Daher sind zur Preisbemessung der Nahbereichskarte und Kurzstreckenkarte alle Linien innerhalb des Großbereichs des HVV und über die Großbereichsgrenze mittels Zahlgrenzen in Teilstrecken unterteilt. Die Nahbereichskarte gilt zum Befahren von zwei Teilstrecken, die Kurzstreckenkarte zum Befahren einer Teilstrecke. Eine Teilstrecke im U-Bahn-Netz hat eine durchschnittliche Länge von etwa 2,8 km, auf der U3 wegen der „Bogenfahrt“ im Ring sogar fast 3 km.
Die Zahlgrenzen sind nach Möglichkeit so gelegt worden, dass die meisten Fahrgäste mit Einzelkarten diese Entfernung im Kurzstreckenbereich und auch die bis zu 5 km im Nahbereich bis zur 2. Zahlgrenze optimal ausnutzen können. Meist liegen sie auf wichtigen Umsteigepunkten und auf Haltestellen mit hohem Verkehrsaufkommen wie etwa St. Pauli, Kellinghusenstraße oder Hauptbahnhof. Auch die Haltestelle Landungsbrücken ist solch ein Punkt, außerdem kreuzen sich hier U- und S-Bahn, und hier liegt der wichtigste Verknüpfungspunkt mit den Hafenfähren. Fast ebenso wichtig ist der Verkehrsknoten an der Kellinghusenstraße, ebenfalls Zahlgrenze.
Die einzige Schwäche des Systems ist (das müssen wir schon einräumen), dass es bei ganz kurzen Fahrten über eine oder gar zwei Zahlgrenzen (in Ihrem Beispiel bei der U2 Emilienstraße und Messehallen = Abgrenzpunkt für den Innenstadtbereich) hinweg zu Preishärten kommen kann.
Selbst was die Entfernung betrifft, von der Haltestellenanzahl ganz abgesehen: Zwischen der Innenstadt und Kellinghusenstraße ist die freie Wegewahl zu beachten, z.B. muss eine Fahrt von Kellinghusenstraße nach Hauptbahnhof Süd das Gleiche mit der U1 wie auch mit der U3 kosten, nämlich 2,10 €, auch wenn mit der U3 viel mehr mehr Haltestellen durchfahren werden und die Fahrzeit sowie der Linienweg etwas länger sind.
Die Gleichbehandlung von Fahrgästen bezieht sich auf Fahrten mit gleicher Fahrkarte und auf der gleichen Strecke, was bedeutet, dass der Tarif unter gleichen Voraussetzungen - hierzu zählen nicht die unterschiedlichen Entfernungen und die Haltestellenanzahl, siehe oben - gegen über jedermann gleich anzuwenden ist (§ 39 (3) PBefG). Eine Diskriminierung von Personen aufgrund einer personengebundenen Eigenschaft liegt in keinem Falle vor.
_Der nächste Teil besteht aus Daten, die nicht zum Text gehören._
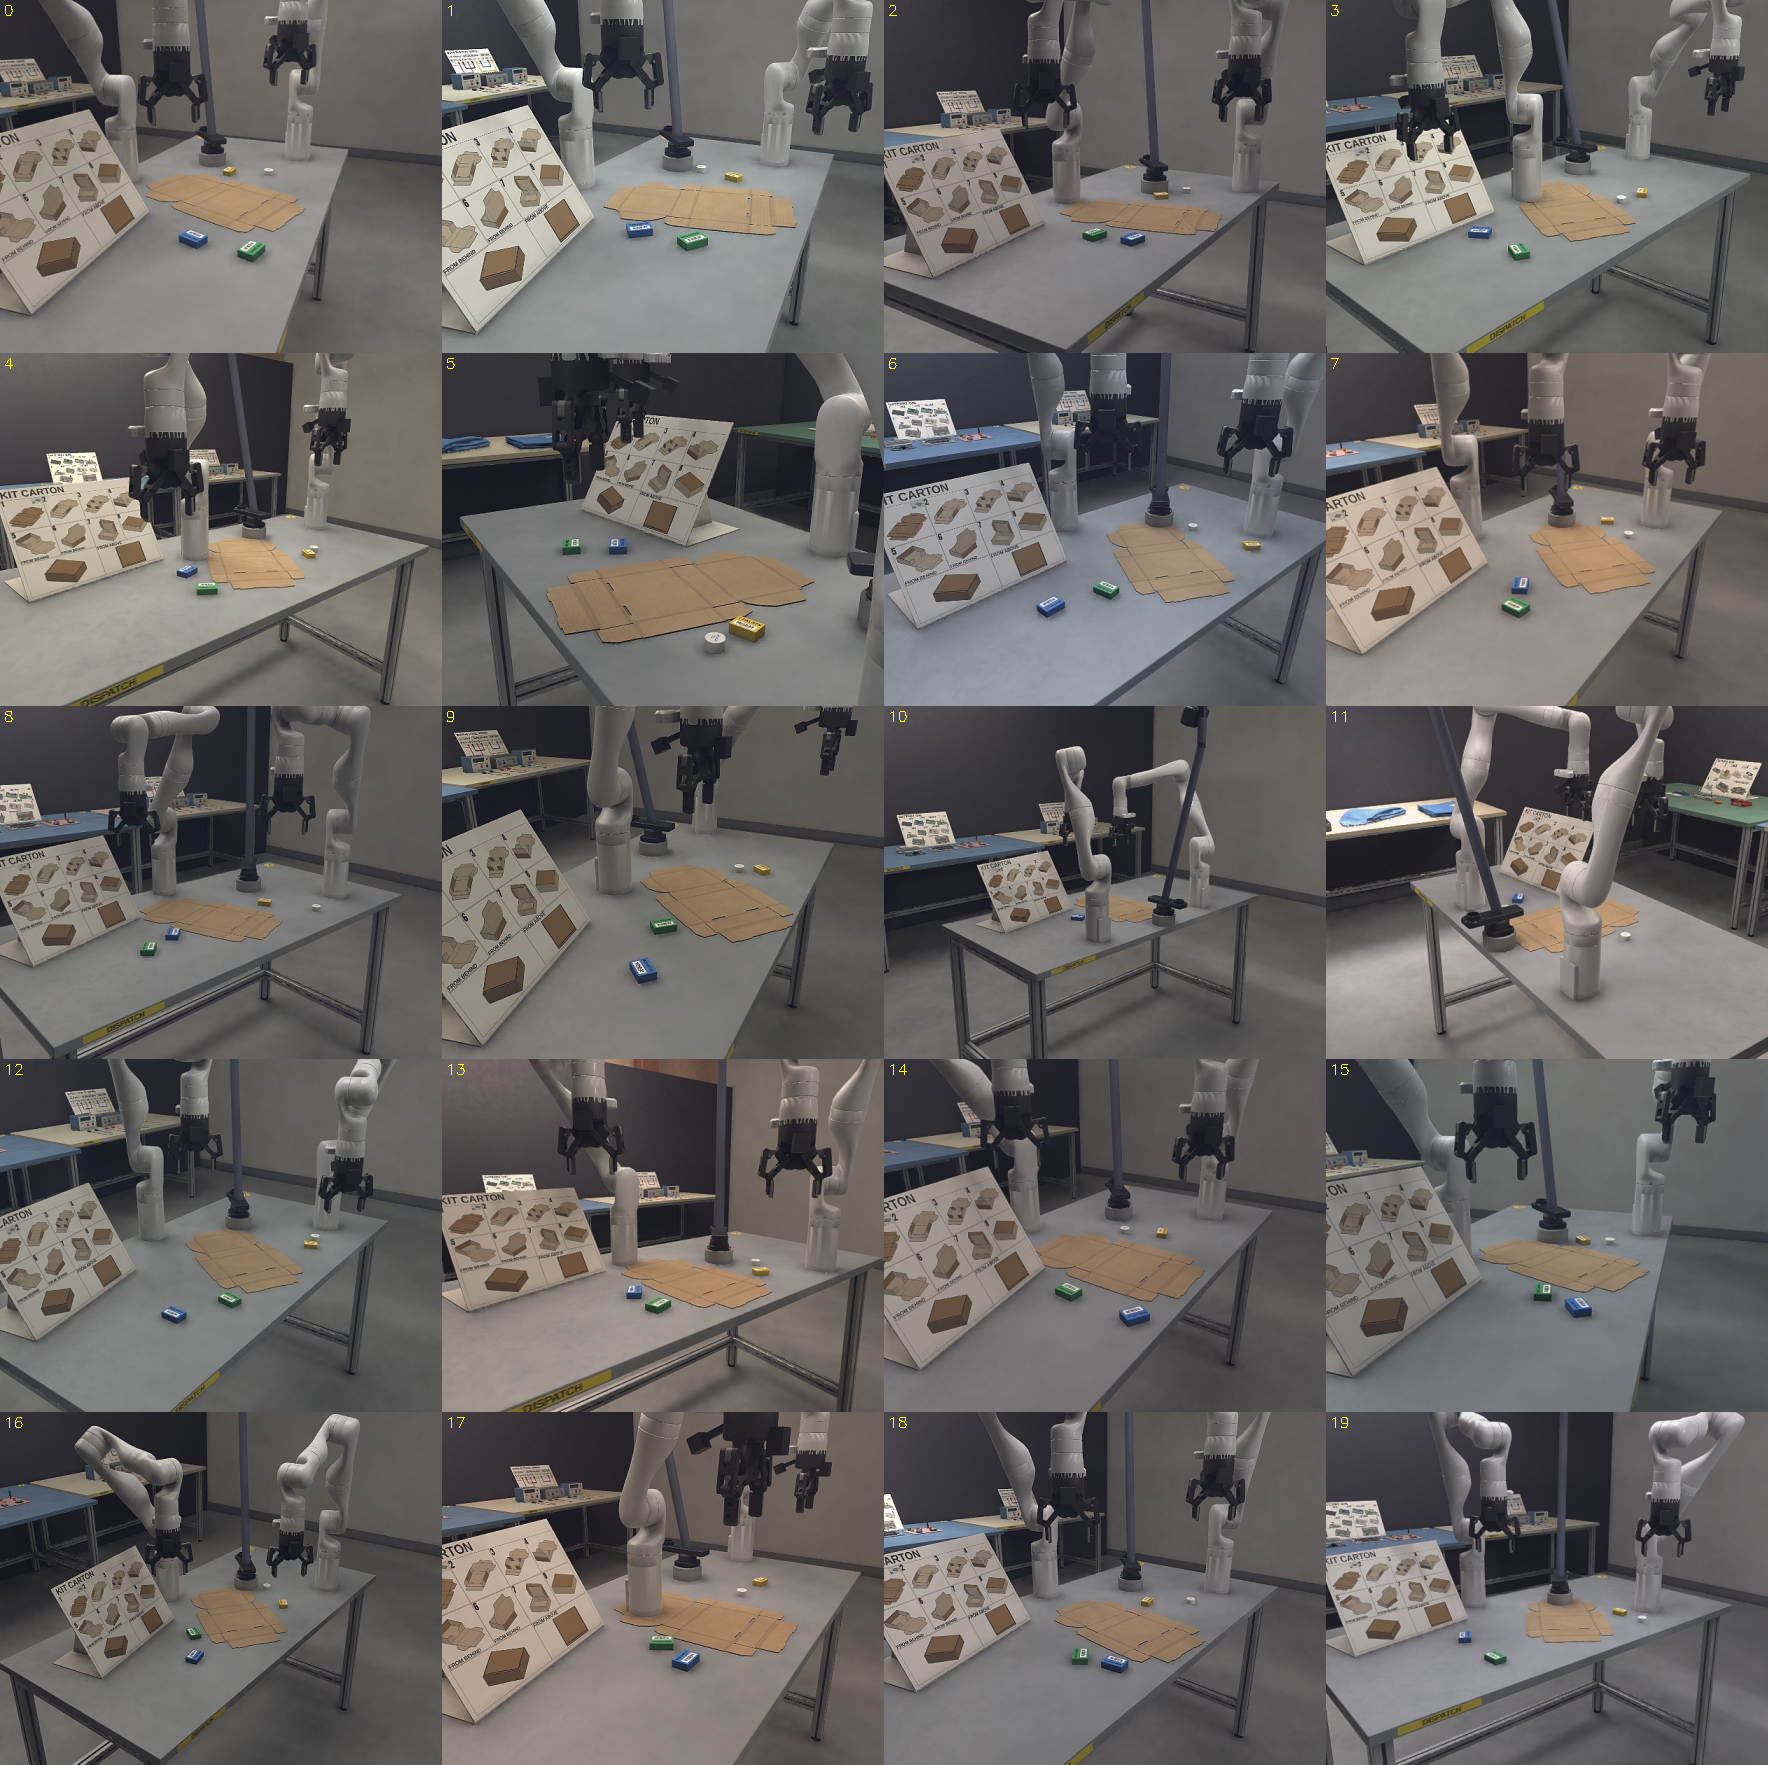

Der HVV stellt sehr wohl transparente Daten über das Tarifsystem zur Verfügung, zum einen in allgemeiner Form durch die Veröffentlichung des HVV-Tarifs unter
http://www.hvv.de/fahrkarten/gemeinscha… und in besonderer linienbezogener Form unter
http://www.hvv.de/fahrkarten/gemeinscha…. Daraus lässt sich jeder Fahrpreis unter Beachtung der dort beschriebenen Systematik ermitteln. Damit ist auch einer Veröffentlichungspflicht Genüge getan. Wer über keinen Internetzugang verfügt, kann sich auch an jede HVV-Servicestelle wenden und dort Einsicht in die Unterlagen erhalten.